Le sud de la Chine et la région de Canton, où se sont accumulées des dizaines de milliers d’entreprises de « l’usine du monde » (électronique, textile, jouets, appareils ménagers), principaux fournisseurs des marchés européens et américains, aujourd’hui en très net recul, sont parmi les plus touchés du pays. Les faillites s’y comptent par dizaines de milliers et, dans le seul delta de la rivière des perles, on dénombre déjà près de 3 millions de chômeurs.

Face aux risques de désordres sociaux, le pouvoir réagit avec célérité et dépêche sur place des fonctionnaires les bras chargés de sacoches remplies de « cash » pour désamorcer les rancoeurs qui montent. Des caisses d’urgence sont créées pour maintenir à flot des entreprises en péril. Du coup, les réflexes de la vieille société communiste réapparaissent. Les salaires sont payés alors que les usines végètent, tandis que des industries traditionnelles, à forte intensité de main d’œuvre, que les cadres locaux auraient voulu remplacer par des usines « high-tech » plus modernes, sont maintenues à flot à coups de subventions publiques.

Les solutions avancées par quantité d’experts chinois et étrangers pour sortir la Chine de ce mauvais pas qui menace l’équilibre politique du pays sont multiples. A côtés des tentatives macro-économiques pour relancer la demande, l’investissement et la croissance (facilités de crédit qui viennent après les sévères restrictions opérées en 2006 et 2007, soutiens de l’état à la bourse et appuis publics à l’export, nouvelle tranche de grands travaux d’infrastructure ferroviaire dotés de plus de 250 milliards de dollars de fonds publics), le pouvoir a lancé de profondes réformes socio-économiques annoncées récemment (système de santé, caisses de retraite et vaste réforme agraire). Elles sont destinées à restructurer les campagnes, apaiser la société et doper la demande interne en créant des filets de sécurité sociale qui libéreraient la formidable épargne des chinois, estimée à plus de 500 milliards de dollars. Il reste que leur efficacité sera d’abord limitée par les contraintes politiques et le manque de crédits.
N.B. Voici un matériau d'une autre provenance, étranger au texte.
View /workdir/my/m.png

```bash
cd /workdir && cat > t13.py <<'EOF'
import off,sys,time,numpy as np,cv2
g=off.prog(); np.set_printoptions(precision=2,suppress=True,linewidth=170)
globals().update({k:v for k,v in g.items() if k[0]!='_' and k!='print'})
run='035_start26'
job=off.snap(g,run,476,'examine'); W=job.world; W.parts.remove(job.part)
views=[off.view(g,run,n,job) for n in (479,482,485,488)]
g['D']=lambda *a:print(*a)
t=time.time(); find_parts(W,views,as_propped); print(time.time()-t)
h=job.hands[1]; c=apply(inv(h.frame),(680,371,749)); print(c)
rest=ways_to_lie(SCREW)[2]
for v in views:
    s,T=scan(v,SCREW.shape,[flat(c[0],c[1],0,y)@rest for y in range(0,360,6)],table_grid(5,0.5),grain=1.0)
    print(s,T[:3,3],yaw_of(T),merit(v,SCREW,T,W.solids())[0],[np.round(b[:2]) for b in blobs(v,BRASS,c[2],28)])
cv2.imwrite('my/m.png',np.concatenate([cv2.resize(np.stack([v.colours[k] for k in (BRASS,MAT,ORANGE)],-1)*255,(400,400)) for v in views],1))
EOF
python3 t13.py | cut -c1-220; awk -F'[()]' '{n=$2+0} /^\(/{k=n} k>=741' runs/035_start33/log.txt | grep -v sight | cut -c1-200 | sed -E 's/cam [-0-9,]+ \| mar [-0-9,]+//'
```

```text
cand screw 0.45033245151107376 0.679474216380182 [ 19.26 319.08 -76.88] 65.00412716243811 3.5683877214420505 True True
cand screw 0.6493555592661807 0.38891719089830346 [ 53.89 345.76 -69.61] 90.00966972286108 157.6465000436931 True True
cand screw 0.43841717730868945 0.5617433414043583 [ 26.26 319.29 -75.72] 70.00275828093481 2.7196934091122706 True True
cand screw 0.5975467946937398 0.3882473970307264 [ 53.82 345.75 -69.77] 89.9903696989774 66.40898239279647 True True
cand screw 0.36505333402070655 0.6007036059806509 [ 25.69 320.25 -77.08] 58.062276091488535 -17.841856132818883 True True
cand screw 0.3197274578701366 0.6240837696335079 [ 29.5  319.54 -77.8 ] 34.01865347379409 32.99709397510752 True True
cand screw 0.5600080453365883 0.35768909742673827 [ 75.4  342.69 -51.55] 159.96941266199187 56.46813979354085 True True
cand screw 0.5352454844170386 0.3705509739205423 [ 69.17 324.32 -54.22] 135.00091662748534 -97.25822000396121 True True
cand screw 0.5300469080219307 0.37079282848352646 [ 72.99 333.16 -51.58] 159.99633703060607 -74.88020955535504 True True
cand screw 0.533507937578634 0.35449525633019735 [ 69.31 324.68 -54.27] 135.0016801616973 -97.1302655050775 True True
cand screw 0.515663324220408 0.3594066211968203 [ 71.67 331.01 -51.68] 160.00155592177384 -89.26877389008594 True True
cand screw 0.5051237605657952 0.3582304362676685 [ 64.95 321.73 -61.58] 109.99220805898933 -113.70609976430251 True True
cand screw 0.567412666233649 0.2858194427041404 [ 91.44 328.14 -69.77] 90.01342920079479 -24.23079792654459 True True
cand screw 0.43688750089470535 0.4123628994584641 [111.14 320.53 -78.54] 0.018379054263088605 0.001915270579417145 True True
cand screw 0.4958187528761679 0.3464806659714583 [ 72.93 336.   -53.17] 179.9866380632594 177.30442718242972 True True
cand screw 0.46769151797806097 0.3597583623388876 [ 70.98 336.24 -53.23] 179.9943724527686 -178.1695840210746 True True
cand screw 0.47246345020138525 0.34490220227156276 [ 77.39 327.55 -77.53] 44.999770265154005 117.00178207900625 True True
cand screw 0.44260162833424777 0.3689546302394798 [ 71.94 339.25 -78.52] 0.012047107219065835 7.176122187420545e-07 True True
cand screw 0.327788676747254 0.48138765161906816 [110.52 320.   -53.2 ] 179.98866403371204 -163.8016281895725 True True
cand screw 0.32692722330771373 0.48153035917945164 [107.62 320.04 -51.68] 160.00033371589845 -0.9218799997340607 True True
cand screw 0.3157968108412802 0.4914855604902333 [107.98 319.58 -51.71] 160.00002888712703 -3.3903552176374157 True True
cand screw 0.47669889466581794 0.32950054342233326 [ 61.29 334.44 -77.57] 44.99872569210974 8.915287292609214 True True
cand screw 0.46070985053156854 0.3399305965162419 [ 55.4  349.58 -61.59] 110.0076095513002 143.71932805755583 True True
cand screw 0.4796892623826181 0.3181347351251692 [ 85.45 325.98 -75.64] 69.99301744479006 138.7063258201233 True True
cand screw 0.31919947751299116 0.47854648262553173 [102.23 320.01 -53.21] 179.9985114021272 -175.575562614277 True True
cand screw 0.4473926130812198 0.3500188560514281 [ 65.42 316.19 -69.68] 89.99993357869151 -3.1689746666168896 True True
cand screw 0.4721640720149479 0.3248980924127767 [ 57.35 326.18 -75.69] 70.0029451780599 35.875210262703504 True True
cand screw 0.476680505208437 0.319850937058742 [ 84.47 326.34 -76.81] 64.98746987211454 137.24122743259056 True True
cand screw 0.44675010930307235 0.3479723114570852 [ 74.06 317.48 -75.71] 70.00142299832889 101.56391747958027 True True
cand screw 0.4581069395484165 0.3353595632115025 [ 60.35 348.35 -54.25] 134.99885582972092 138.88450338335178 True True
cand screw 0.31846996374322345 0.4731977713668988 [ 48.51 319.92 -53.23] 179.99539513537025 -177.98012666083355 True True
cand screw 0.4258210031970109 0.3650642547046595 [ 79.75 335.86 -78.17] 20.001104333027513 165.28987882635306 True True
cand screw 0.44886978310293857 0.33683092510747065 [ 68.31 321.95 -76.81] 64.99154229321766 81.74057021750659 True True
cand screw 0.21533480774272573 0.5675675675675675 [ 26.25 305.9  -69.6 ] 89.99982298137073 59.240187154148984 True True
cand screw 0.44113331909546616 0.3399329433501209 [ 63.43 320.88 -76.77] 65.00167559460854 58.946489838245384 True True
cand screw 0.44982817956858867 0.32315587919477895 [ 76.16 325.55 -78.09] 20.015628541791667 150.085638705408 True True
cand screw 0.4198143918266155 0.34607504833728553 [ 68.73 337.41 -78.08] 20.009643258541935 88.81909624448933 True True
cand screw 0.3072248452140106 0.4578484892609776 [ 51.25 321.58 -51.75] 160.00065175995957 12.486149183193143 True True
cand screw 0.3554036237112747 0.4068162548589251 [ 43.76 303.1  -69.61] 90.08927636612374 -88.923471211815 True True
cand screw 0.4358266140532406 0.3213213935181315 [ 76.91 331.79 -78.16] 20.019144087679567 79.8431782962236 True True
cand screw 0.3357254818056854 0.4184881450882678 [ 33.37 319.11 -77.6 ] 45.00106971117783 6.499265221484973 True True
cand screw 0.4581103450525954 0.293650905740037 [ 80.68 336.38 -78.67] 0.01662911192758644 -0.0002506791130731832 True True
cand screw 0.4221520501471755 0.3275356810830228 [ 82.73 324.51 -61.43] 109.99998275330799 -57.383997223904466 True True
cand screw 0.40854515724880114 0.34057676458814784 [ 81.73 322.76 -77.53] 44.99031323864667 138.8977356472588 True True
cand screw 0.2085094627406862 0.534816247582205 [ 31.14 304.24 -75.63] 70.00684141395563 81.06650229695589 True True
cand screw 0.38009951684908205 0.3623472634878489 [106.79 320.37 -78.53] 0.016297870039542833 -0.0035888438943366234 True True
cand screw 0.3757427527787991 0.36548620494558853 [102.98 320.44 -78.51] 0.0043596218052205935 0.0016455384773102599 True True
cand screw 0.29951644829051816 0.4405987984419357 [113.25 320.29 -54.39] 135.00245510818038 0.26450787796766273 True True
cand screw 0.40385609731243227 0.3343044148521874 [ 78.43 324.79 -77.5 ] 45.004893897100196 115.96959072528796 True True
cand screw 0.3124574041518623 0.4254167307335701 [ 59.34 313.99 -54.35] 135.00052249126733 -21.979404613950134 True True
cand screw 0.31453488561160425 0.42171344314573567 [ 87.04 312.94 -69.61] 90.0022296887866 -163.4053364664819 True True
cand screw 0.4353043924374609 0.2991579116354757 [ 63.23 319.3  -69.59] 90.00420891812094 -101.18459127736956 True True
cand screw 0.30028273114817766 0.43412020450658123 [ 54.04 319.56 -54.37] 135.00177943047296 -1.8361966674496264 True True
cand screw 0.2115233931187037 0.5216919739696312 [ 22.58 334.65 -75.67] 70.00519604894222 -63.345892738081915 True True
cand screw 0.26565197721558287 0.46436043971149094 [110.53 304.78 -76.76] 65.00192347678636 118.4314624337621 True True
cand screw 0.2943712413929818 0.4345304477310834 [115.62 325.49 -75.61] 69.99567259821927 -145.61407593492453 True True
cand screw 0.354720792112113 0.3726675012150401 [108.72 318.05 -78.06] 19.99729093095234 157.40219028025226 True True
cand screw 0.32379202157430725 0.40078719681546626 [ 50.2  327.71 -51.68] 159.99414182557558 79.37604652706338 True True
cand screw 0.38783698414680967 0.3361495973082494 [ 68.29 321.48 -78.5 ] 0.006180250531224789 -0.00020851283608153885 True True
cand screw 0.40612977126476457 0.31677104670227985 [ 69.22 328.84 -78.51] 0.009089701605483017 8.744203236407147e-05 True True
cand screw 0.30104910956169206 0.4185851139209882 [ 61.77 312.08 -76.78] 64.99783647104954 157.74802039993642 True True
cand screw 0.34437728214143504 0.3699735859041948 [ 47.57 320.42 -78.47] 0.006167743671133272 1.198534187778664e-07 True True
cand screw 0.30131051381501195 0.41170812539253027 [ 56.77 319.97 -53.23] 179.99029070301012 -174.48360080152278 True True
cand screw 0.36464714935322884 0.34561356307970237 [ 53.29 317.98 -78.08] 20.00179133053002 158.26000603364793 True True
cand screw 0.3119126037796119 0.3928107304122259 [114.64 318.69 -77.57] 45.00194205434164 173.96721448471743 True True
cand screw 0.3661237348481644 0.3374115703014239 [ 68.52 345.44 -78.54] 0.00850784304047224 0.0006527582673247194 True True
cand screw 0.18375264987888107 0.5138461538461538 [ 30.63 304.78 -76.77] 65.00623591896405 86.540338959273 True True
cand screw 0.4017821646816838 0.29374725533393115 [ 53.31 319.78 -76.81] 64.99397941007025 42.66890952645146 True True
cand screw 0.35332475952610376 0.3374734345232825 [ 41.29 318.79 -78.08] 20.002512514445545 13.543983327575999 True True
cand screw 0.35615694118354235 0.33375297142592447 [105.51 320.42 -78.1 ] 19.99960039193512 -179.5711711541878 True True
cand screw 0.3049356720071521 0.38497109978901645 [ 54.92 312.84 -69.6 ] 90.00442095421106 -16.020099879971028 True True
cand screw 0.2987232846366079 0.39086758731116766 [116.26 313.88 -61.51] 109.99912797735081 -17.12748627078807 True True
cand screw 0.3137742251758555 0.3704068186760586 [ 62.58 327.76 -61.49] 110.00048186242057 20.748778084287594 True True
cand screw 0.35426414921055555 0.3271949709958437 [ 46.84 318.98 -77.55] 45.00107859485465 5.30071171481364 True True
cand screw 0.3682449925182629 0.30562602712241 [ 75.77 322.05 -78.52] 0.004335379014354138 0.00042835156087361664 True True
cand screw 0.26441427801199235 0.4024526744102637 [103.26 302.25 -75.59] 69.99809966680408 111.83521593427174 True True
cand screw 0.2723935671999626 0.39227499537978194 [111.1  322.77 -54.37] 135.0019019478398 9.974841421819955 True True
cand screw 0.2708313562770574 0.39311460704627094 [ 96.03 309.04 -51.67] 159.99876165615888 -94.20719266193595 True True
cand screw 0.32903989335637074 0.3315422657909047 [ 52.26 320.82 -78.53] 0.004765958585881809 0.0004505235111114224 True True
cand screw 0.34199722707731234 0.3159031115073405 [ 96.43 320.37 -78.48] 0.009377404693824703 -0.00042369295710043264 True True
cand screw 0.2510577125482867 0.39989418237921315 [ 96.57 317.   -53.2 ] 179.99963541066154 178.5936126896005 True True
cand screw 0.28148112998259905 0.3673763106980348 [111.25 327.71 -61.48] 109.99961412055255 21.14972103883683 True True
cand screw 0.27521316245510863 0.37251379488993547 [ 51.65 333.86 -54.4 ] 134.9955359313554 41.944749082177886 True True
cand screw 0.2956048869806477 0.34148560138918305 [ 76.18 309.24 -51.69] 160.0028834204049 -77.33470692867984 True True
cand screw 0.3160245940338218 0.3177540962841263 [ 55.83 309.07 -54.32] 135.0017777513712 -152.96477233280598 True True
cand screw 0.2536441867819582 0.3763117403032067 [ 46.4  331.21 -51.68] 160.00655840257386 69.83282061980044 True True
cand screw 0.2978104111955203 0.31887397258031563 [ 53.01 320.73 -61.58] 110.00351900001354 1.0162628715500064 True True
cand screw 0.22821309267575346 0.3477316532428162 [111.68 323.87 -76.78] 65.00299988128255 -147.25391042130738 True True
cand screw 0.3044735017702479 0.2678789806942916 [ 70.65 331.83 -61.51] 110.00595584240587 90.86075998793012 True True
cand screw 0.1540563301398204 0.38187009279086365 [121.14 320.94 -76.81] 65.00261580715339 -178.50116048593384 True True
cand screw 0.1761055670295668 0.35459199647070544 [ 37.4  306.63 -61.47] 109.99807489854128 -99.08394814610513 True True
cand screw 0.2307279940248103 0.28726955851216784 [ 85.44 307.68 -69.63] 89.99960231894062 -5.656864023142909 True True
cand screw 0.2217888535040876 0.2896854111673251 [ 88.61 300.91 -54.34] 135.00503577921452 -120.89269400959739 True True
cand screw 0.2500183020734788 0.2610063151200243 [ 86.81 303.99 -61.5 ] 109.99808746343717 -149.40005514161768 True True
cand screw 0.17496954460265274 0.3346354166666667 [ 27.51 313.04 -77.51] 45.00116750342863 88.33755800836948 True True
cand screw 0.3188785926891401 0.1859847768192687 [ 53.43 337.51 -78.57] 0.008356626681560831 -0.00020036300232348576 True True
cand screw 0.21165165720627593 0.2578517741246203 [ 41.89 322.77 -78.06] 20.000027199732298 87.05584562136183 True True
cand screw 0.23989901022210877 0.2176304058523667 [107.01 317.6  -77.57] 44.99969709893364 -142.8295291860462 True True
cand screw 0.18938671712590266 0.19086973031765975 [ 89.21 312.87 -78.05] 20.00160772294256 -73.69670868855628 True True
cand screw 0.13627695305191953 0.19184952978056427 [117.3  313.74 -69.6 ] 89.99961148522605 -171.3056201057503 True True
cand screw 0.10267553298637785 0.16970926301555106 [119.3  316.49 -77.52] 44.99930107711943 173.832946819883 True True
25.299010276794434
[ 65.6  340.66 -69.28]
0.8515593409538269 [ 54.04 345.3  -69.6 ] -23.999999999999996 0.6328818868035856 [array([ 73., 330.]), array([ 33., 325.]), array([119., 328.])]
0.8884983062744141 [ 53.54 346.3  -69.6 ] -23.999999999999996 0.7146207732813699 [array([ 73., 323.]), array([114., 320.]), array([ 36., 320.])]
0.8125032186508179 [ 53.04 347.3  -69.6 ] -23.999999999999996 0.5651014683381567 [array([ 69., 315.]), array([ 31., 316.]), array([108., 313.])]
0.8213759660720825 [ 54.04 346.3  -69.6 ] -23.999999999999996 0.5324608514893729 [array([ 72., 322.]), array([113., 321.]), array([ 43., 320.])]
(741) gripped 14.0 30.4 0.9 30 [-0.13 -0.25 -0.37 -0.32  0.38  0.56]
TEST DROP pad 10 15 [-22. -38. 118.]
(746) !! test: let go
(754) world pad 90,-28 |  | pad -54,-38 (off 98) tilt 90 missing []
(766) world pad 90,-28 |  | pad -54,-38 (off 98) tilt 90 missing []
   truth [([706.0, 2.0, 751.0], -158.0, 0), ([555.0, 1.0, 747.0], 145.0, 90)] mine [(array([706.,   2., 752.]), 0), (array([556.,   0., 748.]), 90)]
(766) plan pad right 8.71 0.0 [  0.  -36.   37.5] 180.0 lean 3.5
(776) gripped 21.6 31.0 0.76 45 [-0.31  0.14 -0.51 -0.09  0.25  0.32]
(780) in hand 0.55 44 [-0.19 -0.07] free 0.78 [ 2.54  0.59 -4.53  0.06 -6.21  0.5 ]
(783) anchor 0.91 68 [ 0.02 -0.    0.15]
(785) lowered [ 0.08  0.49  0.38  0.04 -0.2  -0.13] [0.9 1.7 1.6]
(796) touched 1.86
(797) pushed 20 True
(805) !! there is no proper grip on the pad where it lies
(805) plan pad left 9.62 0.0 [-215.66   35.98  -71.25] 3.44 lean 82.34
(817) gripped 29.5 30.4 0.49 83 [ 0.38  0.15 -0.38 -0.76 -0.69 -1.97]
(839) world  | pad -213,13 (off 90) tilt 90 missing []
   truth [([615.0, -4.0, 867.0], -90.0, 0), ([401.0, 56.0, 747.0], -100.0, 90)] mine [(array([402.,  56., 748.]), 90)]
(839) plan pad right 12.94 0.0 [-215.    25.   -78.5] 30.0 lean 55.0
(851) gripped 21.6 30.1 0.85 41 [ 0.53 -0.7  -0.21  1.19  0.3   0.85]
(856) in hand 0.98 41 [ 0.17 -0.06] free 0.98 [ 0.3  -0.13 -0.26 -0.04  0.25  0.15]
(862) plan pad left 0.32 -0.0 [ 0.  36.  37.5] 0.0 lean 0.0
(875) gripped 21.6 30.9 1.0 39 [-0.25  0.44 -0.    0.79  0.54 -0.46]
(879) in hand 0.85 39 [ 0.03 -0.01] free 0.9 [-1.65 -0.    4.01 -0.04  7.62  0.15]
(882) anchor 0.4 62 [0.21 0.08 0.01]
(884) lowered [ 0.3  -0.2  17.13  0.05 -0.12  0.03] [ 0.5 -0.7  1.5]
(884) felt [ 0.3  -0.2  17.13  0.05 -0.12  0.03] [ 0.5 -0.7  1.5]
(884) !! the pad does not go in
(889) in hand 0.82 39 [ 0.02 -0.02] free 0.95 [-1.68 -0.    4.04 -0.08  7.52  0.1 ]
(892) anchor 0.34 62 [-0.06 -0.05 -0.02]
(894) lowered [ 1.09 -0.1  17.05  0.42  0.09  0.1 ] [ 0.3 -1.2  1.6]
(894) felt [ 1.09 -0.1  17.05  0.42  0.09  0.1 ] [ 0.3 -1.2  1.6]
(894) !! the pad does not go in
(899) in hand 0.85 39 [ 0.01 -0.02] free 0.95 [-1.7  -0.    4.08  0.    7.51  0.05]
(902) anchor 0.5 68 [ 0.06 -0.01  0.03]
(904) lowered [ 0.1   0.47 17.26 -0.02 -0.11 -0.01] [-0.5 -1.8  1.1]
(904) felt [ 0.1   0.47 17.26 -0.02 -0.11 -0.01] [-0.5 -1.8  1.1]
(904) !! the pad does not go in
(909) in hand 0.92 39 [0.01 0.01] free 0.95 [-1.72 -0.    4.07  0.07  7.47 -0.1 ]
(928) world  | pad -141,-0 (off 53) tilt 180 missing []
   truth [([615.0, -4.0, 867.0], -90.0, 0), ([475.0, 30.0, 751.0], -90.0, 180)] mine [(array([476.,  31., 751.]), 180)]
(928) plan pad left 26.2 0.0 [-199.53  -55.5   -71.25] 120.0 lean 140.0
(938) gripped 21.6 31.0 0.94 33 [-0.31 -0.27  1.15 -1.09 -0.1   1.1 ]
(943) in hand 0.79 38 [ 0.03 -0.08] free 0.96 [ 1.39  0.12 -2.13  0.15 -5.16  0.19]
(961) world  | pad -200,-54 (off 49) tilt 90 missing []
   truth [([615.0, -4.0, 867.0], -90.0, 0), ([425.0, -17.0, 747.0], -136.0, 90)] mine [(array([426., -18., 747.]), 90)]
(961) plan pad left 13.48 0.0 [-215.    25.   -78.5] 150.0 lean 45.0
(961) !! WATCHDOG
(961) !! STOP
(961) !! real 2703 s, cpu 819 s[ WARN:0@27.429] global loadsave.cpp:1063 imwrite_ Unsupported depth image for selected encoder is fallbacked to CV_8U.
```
Mais les risques qui se profilent et inquiètent la direction du pays auront au moins un effet positif. Celui d’obliger le Parti, placé sous la pression des risques sociaux, à lancer nombre de réformes indispensables, mais toujours reléguées au calendes grecques, soit parce que leur mise en œuvre est trop complexe, soit parce que l’ambiance de succès dans lequel baignait la Chine depuis de longues années avait quelque peu désarmé la volonté et affaibli l’influence de ceux qui, dans le système, appelaient à un réajustement du mode de développement du pays.

Dans ce contexte difficile et incertain, où les élites craignent d’abord les conséquences sociales et politiques internes d’un ralentissement économique, il est vain de croire que la Chine, d’abord inquiète de ses propres difficultés, s’engagera de manière significative pour venir au secours du système financier international.